I doubt that Congress would deny Bush the authority to extend the mandate of the 1991 resolution that gave George H.W. Bush the "green light" to go into Iraq. And if it did deny it, especially before the November elections, then incumbents of both parties could face the electoral dissatisfaction of the voters.
As for trying to bring in the French, Russians, and Chinese, I assert that their support or opposition does not particularly matter at this juncture. These countries' consistent and enduring opposition to American leadership roles in the world is nothing new. Indeed, especially in the case of Russia, resorting to the Security Council veto could prove catastrophic for President Vladimir Putin's vision of a more equitable relationship between Moscow and the West. Even Russia's recent economic deal with Baghdad is fungible -- given the hard choice between hard western trade opportunities and a one-sided "deal" with an Iraqi regime that is already steep in debt, I think that Moscow will abstain from a Sec. Council resolution on the use of force.
They're Not All Like This, Right?
Last night as I slowly descended into sleep, I caught clips of ABC's documentary that takes us across the country to display tenets of American life. Boulder, CO is a beautiful town from what I gather, a mountain oasis that is the home of the University of Colorado and, incidentally, the happily married ZoNoting pair of Livy and Sharlene Keithley (C'98 and C'00). The documentary focused on Fairfiew HS and its production of the notoriously infamous 1960s protest play, Hair. One impetuous child uttered that all of Boulder should be dropped in a 3rd World country to see how it was on the outside. Look, suburbia may seem like a minium security prison for those looking to see "how it really is," but trust me, these bubble-gum poppers don't want to know what it really is "out there." These kids' ex-hippie parents may look upon the 1960s as a golden era, but even they grew up! They drive BMWs and pay their mortgages. Boulder is a fine place, full of fine people (political leanings notwithstanding). It is a fine place in part because of its affluence and peacefulness.

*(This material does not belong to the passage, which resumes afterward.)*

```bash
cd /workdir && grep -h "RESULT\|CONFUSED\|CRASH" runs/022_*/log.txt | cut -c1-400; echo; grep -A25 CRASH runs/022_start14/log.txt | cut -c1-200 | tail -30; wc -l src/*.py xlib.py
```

There is absoultely nothing wrong with the comforts of modern America, and the protest value of this interpretation of Hair itself is a hollow facade. The play itself has been watered down, and rightly so, given the, ahem, bare performance that marks the end of the show. The 1960s were not a sentimental era, and the very reason that the flower children could smoke weed, burn their bras and draft cards and have free love was because thousands of men were dying in Vietnam and holding the line in central Europe. Do you think Woodstock could have taken place in 1969 Havana or Moscow?
Wordplay
"Living in glass houses won't stop pundits from throwing stones."